New public-private partnership:
It’s not about social engineering = interventions in pre-given neoliberal model, between government and developers. It’s about envisioning new housing by residents as a proposal to the government to reimagine housing policies.

From extreme individualism towards community values:
Not so long time ago, the communes have been considered a utopian model of co-existence in the city where citizens aspired to live lives of autonomous individuals and where large-scale modernist residential housing was a form that fit well the values of extreme individualism.
Today, the form of small-scale community-based housing units is getting popular, examples: Genossenshaft in Germany, sustainable residential units in cities around Europe such as Kraftwerk1 in Zurich, urban kibbutz in Israel, etc. Living in such housing units reflects the saying: ‘If you know your neighbor, you’ll be fine.’

Discursive program:
Lectures and Maker Fairs. It’s about exchanging knowledge, goods and services.

Makers Fairs:
Location: Open space next to Roda Sten.
Workshops are organized in the form of fairs. Open-call for participants.  Albin told us that Göteborg brands itself as ‘fair city’. Do you think that residents can be attracted to participate in Maker Fairs – an example http://makerfaire.com/be-a-maker.html ?
The Food Fair, The Resources Fair, The Space Fair. Action and reflection.

Lectures:
Location: Inside Roda Sten, or in the cafe outside Roda Sten.
Organize meetings or lectures about urban rights, occupation, housing rights, how to build a common house, land right and so on. Lectures are held by activists or experts who can help people to organize and solve the problem of their missing housing rights (we are talking about rights, common rights and no longer state rights and social state).
Besides it, we can set a website/blog in which we will post the announcements of the lectures, as well as we can use the website/blog as a platform to invite residents to make their questions to the experts or to organize meetings themselves etc.

Comments by Lucia Babina:

We need instead to rediscover values together. So I would propose, as in the article about food sovereignty: The Common Roof Project – Housing Citizenship or something similar, in order to stress the fact that we are talking about rights, common rights and no longer state rights.

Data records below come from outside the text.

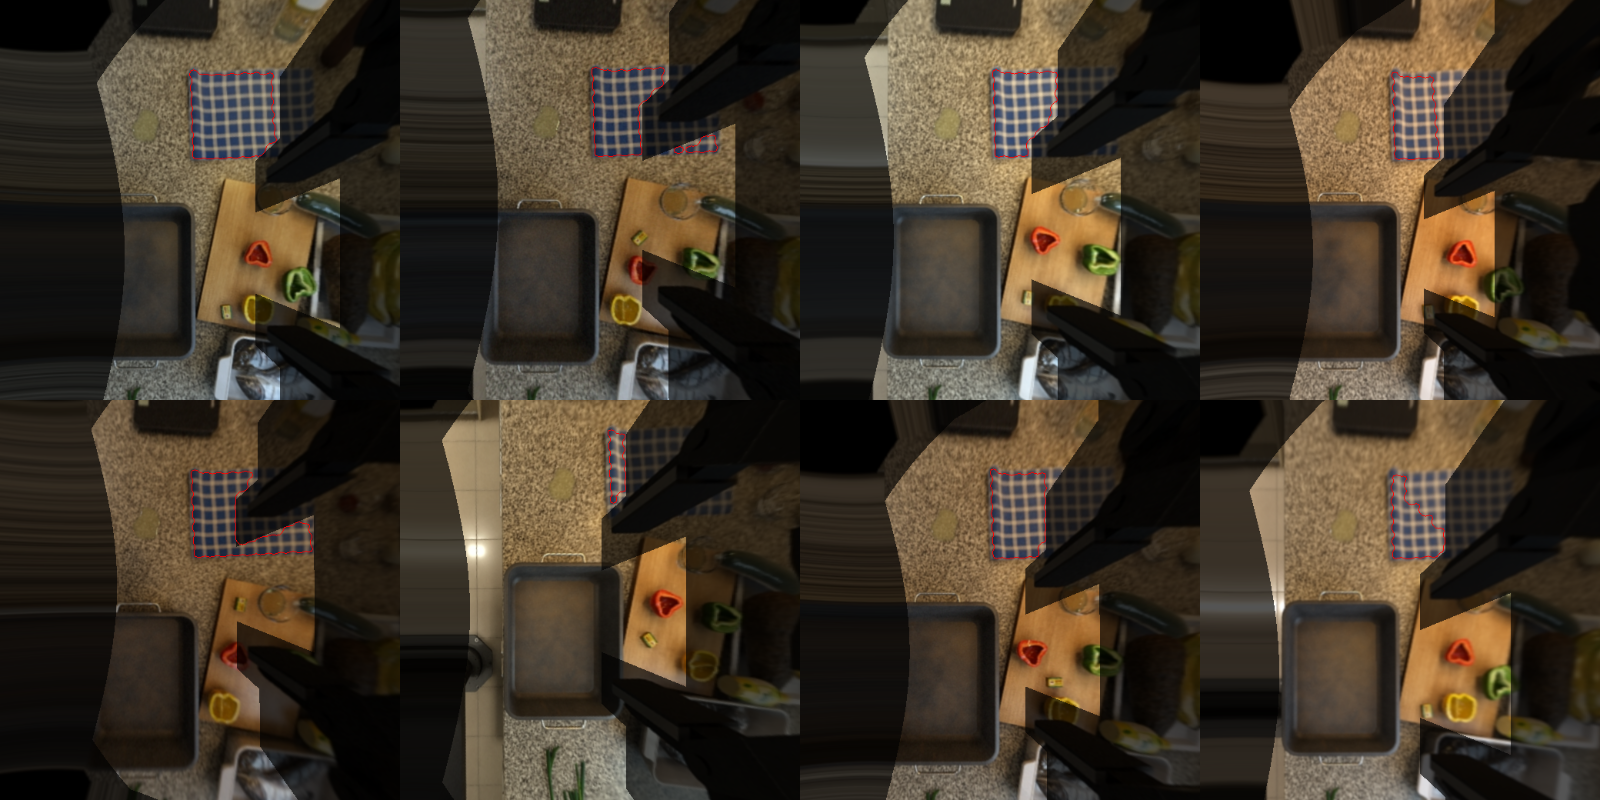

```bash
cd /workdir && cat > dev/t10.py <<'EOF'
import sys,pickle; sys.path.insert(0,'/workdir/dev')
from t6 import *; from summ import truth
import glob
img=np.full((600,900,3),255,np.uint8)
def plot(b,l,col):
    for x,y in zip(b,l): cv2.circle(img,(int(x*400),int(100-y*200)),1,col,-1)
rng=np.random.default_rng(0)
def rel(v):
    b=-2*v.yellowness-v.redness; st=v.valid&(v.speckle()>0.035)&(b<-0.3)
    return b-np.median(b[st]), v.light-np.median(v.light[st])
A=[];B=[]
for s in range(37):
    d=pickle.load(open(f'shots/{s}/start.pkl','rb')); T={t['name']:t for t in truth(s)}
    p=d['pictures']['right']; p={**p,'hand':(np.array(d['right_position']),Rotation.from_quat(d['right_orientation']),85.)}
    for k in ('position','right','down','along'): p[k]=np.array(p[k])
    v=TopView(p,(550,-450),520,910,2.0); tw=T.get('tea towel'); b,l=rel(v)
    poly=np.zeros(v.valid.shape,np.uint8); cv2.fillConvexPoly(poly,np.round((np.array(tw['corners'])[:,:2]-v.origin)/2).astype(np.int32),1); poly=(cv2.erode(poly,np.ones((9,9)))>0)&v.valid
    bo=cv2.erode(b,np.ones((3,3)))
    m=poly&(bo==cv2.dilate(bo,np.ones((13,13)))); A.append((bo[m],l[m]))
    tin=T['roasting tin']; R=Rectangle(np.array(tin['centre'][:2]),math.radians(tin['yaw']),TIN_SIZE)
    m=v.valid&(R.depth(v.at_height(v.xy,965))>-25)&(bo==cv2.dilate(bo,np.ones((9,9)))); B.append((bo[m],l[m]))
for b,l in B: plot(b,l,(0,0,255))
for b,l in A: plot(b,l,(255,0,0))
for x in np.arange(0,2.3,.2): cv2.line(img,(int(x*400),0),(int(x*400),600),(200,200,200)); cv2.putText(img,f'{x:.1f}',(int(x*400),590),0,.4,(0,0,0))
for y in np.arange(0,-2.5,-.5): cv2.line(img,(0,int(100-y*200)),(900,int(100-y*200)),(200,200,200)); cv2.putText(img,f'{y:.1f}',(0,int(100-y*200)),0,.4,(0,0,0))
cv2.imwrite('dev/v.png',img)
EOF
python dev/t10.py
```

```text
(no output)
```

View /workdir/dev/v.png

I like the idea of the building performance and It would be wonderful to think about a procession, so residents build the house and carry it around in the city, like a ritual and the last stop is Roda Sten (the temple where the house will stay and everybody will go to see it). It is a way to expose the house as a missing right. So there will be the procession as an ultimate exposure of the naked king but people will also have the chance to visit the house in Roda Sten, as the metaphor of a missing right. Concerning fairs, I would slightly change the idea of the fairs and I would instead organize some meetings or lectures in Roda Sten (inside or close to the house) about urban rights, occupation, how to build a common house, land right and so on. Lectures are held by activists or experts who can help people to organize and solve the problem of their missing housing rights. Besides it, we can set a website/blog in which we will post the announcements of the lectures, as well as we can use the website/blog as a platform to invite residents to make their questions to the experts or to organize meetings themselves etc.

Comments by Albin Andersson:

I still like the idea and performance of having the material inside Röda Sten, then carry them out to build, and later carry the modules back into Röda Sten to compile it into a singel unit. I think the results can be very unexpected and interesting. I read the answers from Lucia and think she’s right when it comes to the term “social housing”. This is not what I thought of when I heard the term, but I might not be the right generation. “Housing citizenship” is good, but maybe the word citizenship could be thought about again, since it will exclude people without citizenships. About the fairs, I’m not sure I really got the idea about it would practically work, but I somehow like it more than ordinary lectures since, as you say, it makes it easier for two-way-comunication and not leaving one part passive. But maybe the building of the house is exercising this enough? Just some thoughts.